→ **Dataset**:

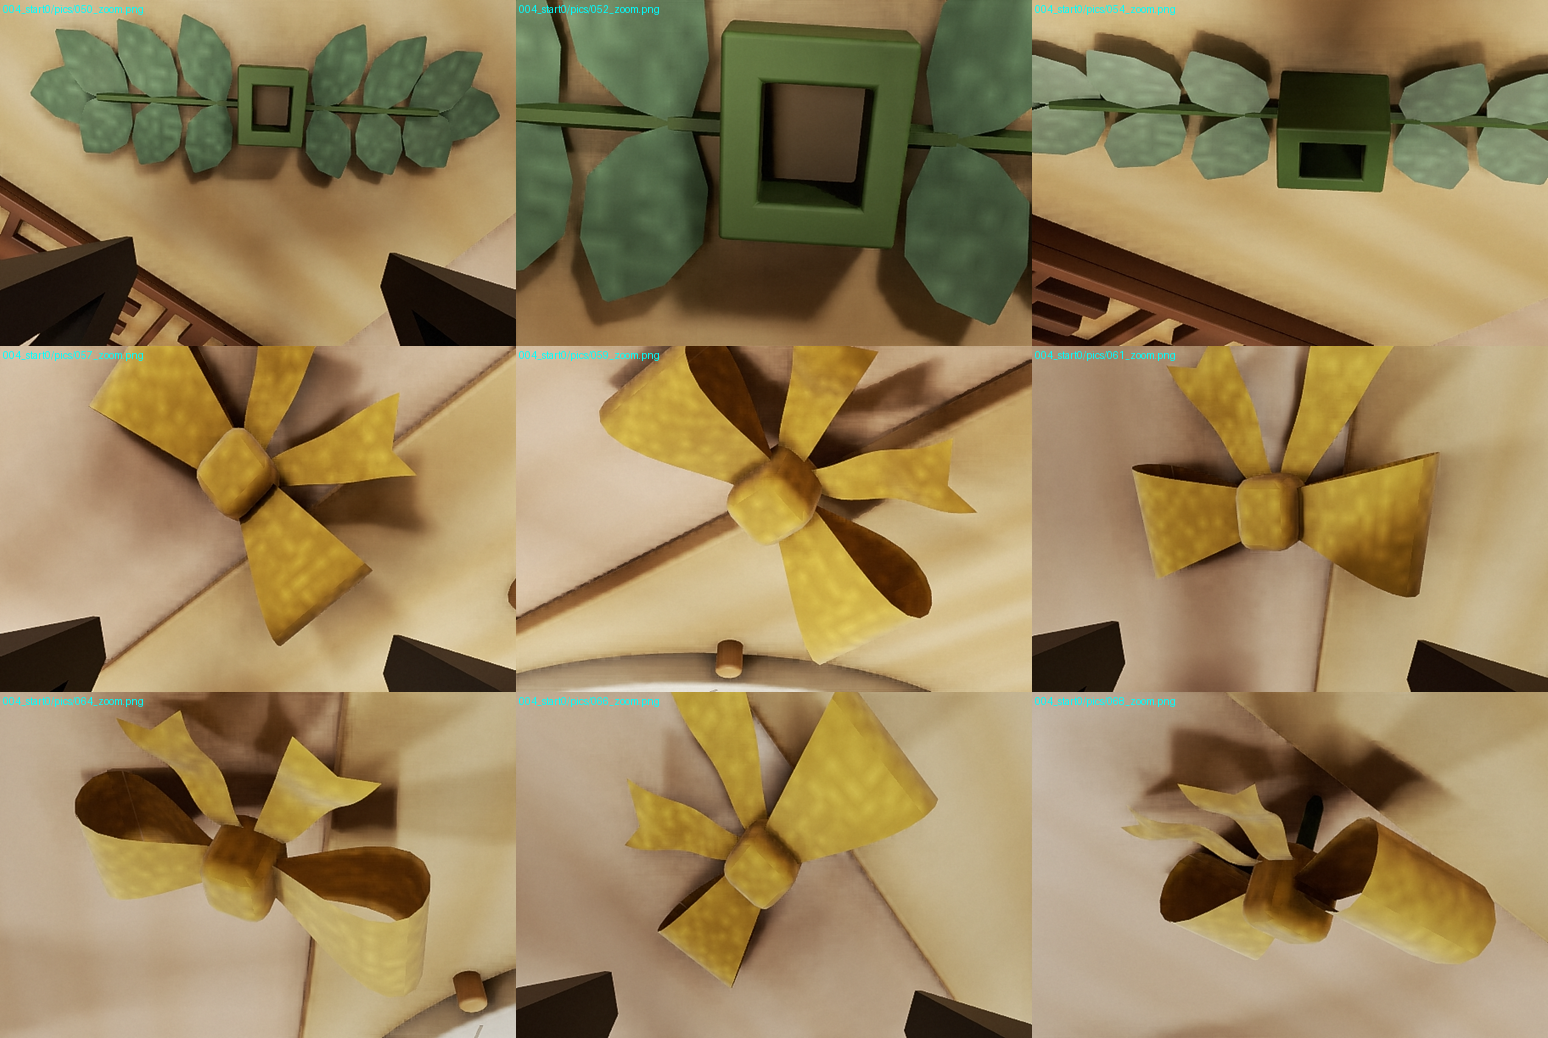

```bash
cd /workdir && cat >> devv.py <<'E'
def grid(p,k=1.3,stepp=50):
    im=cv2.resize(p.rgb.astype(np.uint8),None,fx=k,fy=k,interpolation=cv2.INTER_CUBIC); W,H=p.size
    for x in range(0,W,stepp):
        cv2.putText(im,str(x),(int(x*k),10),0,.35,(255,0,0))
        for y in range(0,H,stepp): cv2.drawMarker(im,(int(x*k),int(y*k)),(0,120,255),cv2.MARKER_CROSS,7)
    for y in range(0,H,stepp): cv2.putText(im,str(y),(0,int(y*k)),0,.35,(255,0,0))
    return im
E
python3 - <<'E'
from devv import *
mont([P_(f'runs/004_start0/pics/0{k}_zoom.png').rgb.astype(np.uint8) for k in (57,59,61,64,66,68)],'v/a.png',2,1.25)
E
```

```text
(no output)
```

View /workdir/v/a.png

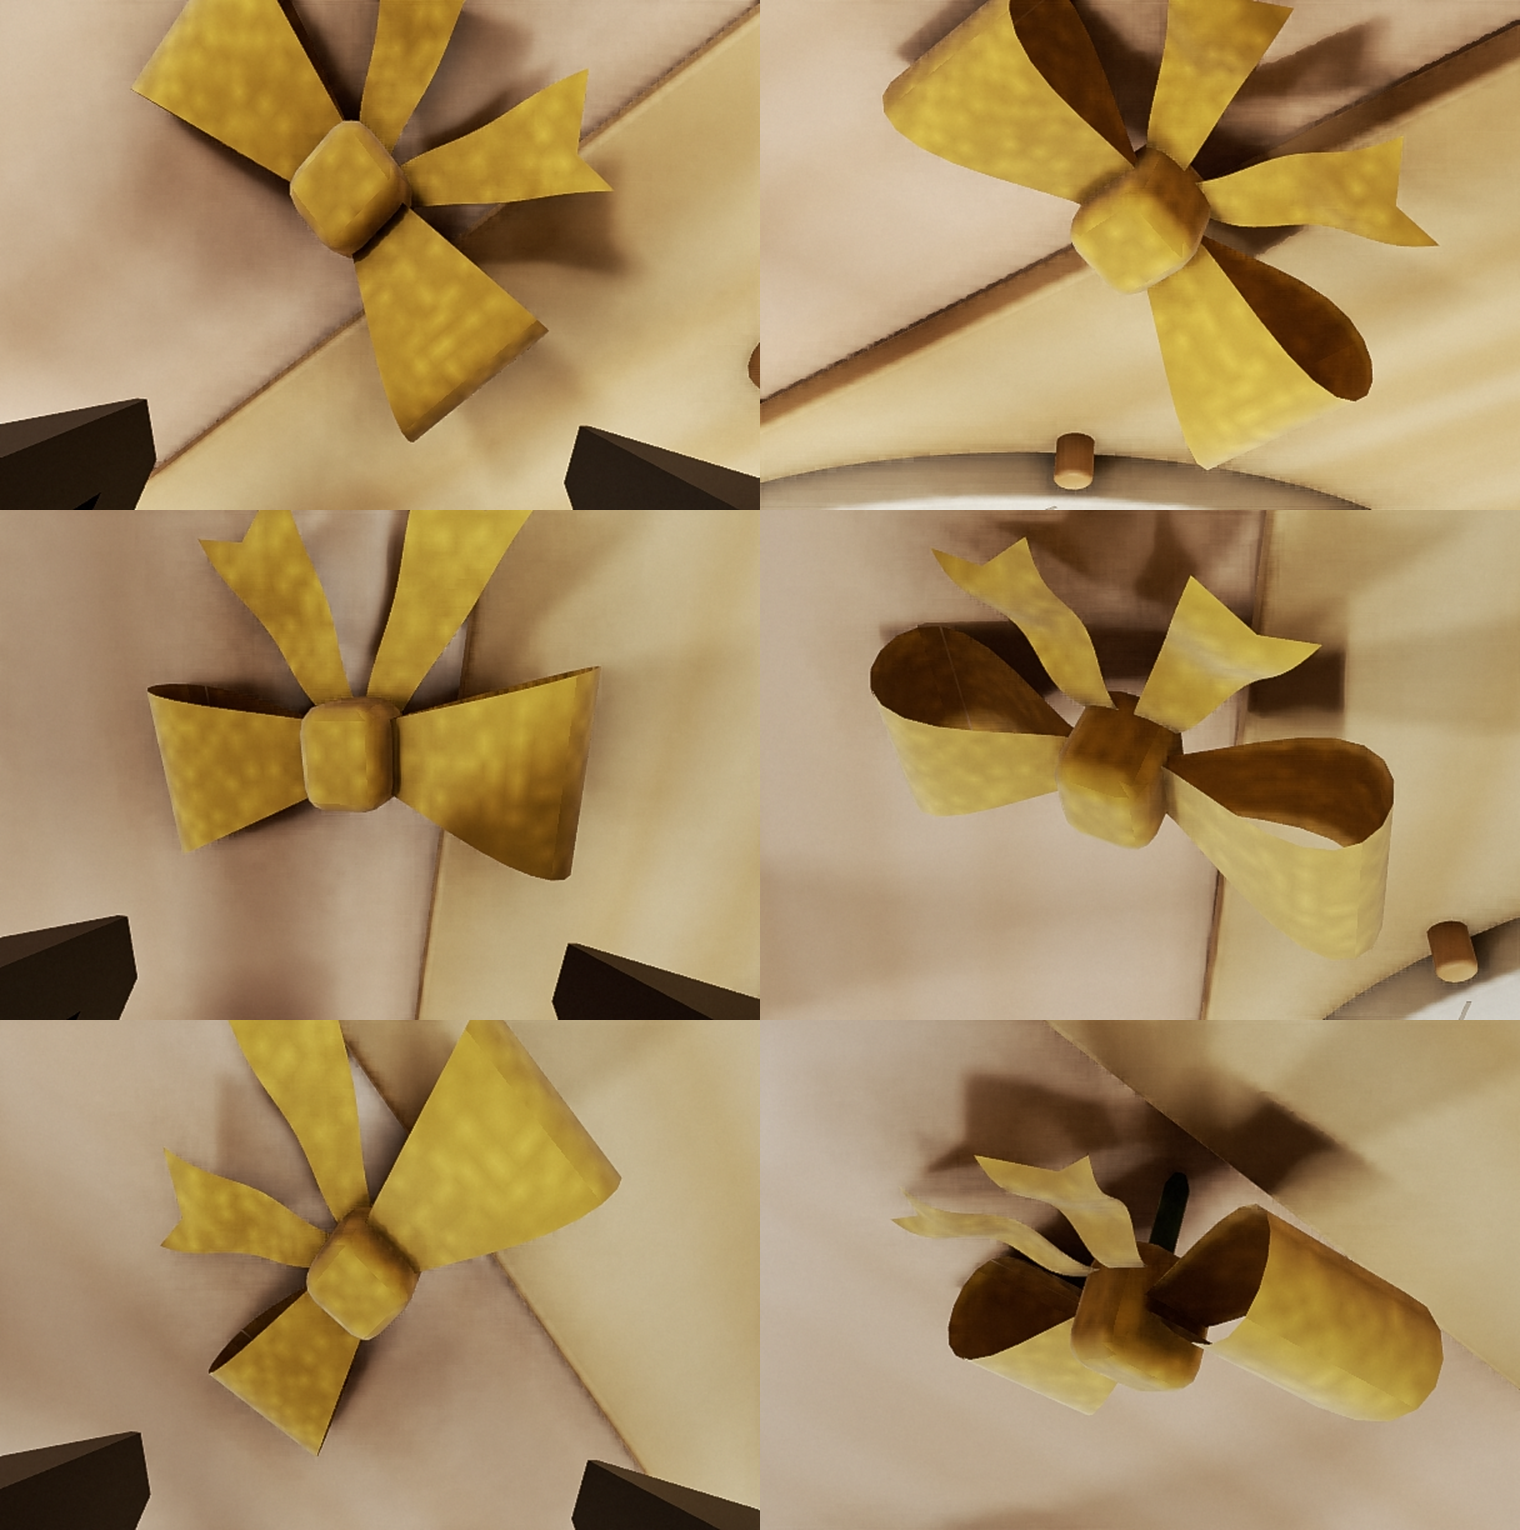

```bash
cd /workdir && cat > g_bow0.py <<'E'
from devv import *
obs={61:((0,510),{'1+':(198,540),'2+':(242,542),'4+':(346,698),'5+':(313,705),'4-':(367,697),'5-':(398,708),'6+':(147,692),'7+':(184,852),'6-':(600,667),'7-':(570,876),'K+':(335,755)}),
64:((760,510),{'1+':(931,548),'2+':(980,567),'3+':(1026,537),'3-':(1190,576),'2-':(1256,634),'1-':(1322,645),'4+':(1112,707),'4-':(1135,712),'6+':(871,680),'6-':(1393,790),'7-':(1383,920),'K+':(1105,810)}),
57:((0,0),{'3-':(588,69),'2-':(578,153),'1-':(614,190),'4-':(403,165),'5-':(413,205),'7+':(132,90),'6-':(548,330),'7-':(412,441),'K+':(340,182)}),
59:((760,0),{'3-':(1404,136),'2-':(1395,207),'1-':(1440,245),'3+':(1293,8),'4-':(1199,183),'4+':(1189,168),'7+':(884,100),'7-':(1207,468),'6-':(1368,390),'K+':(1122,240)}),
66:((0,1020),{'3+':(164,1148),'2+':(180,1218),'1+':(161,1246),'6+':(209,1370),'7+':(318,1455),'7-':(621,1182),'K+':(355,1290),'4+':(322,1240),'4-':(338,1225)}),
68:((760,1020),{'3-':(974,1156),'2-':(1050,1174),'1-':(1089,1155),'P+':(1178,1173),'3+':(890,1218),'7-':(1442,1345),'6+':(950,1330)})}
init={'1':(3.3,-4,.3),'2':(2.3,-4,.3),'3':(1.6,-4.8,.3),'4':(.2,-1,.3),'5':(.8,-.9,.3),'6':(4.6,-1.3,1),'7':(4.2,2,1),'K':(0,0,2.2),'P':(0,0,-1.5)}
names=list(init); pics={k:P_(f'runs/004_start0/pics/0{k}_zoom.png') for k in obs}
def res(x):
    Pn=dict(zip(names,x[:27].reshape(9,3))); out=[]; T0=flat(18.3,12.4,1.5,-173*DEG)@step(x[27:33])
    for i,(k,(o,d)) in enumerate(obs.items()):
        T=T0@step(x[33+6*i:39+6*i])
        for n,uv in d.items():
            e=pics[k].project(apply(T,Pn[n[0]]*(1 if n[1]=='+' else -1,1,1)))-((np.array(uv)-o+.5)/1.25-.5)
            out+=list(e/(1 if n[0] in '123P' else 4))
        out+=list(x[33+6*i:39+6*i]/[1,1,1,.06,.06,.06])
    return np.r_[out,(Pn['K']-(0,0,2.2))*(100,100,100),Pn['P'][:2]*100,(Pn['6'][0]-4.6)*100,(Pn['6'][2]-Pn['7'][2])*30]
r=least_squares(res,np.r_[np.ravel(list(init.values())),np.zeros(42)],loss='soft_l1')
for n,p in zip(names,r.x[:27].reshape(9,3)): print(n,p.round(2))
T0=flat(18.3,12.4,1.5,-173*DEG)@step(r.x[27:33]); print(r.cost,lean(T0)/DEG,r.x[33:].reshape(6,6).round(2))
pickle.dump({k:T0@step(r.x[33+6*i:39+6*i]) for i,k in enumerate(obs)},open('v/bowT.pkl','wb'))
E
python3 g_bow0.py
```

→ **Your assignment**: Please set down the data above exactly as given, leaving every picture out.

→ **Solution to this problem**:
```bash
cd /workdir && cat >> devv.py <<'E'
def grid(p,k=1.3,stepp=50):
    im=cv2.resize(p.rgb.astype(np.uint8),None,fx=k,fy=k,interpolation=cv2.INTER_CUBIC); W,H=p.size
    for x in range(0,W,stepp):
        cv2.putText(im,str(x),(int(x*k),10),0,.35,(255,0,0))
        for y in range(0,H,stepp): cv2.drawMarker(im,(int(x*k),int(y*k)),(0,120,255),cv2.MARKER_CROSS,7)
    for y in range(0,H,stepp): cv2.putText(im,str(y),(0,int(y*k)),0,.35,(255,0,0))
    return im
E
python3 - <<'E'
from devv import *
mont([P_(f'runs/004_start0/pics/0{k}_zoom.png').rgb.astype(np.uint8) for k in (57,59,61,64,66,68)],'v/a.png',2,1.25)
E
```

```text
(no output)
```

View /workdir/v/a.png


```bash
cd /workdir && cat > g_bow0.py <<'E'
from devv import *
obs={61:((0,510),{'1+':(198,540),'2+':(242,542),'4+':(346,698),'5+':(313,705),'4-':(367,697),'5-':(398,708),'6+':(147,692),'7+':(184,852),'6-':(600,667),'7-':(570,876),'K+':(335,755)}),
64:((760,510),{'1+':(931,548),'2+':(980,567),'3+':(1026,537),'3-':(1190,576),'2-':(1256,634),'1-':(1322,645),'4+':(1112,707),'4-':(1135,712),'6+':(871,680),'6-':(1393,790),'7-':(1383,920),'K+':(1105,810)}),
57:((0,0),{'3-':(588,69),'2-':(578,153),'1-':(614,190),'4-':(403,165),'5-':(413,205),'7+':(132,90),'6-':(548,330),'7-':(412,441),'K+':(340,182)}),
59:((760,0),{'3-':(1404,136),'2-':(1395,207),'1-':(1440,245),'3+':(1293,8),'4-':(1199,183),'4+':(1189,168),'7+':(884,100),'7-':(1207,468),'6-':(1368,390),'K+':(1122,240)}),
66:((0,1020),{'3+':(164,1148),'2+':(180,1218),'1+':(161,1246),'6+':(209,1370),'7+':(318,1455),'7-':(621,1182),'K+':(355,1290),'4+':(322,1240),'4-':(338,1225)}),
68:((760,1020),{'3-':(974,1156),'2-':(1050,1174),'1-':(1089,1155),'P+':(1178,1173),'3+':(890,1218),'7-':(1442,1345),'6+':(950,1330)})}
init={'1':(3.3,-4,.3),'2':(2.3,-4,.3),'3':(1.6,-4.8,.3),'4':(.2,-1,.3),'5':(.8,-.9,.3),'6':(4.6,-1.3,1),'7':(4.2,2,1),'K':(0,0,2.2),'P':(0,0,-1.5)}
names=list(init); pics={k:P_(f'runs/004_start0/pics/0{k}_zoom.png') for k in obs}
def res(x):
    Pn=dict(zip(names,x[:27].reshape(9,3))); out=[]; T0=flat(18.3,12.4,1.5,-173*DEG)@step(x[27:33])
    for i,(k,(o,d)) in enumerate(obs.items()):
        T=T0@step(x[33+6*i:39+6*i])
        for n,uv in d.items():
            e=pics[k].project(apply(T,Pn[n[0]]*(1 if n[1]=='+' else -1,1,1)))-((np.array(uv)-o+.5)/1.25-.5)
            out+=list(e/(1 if n[0] in '123P' else 4))
        out+=list(x[33+6*i:39+6*i]/[1,1,1,.06,.06,.06])
    return np.r_[out,(Pn['K']-(0,0,2.2))*(100,100,100),Pn['P'][:2]*100,(Pn['6'][0]-4.6)*100,(Pn['6'][2]-Pn['7'][2])*30]
r=least_squares(res,np.r_[np.ravel(list(init.values())),np.zeros(42)],loss='soft_l1')
for n,p in zip(names,r.x[:27].reshape(9,3)): print(n,p.round(2))
T0=flat(18.3,12.4,1.5,-173*DEG)@step(r.x[27:33]); print(r.cost,lean(T0)/DEG,r.x[33:].reshape(6,6).round(2))
pickle.dump({k:T0@step(r.x[33+6*i:39+6*i]) for i,k in enumerate(obs)},open('v/bowT.pkl','wb'))
E
python3 g_bow0.py
```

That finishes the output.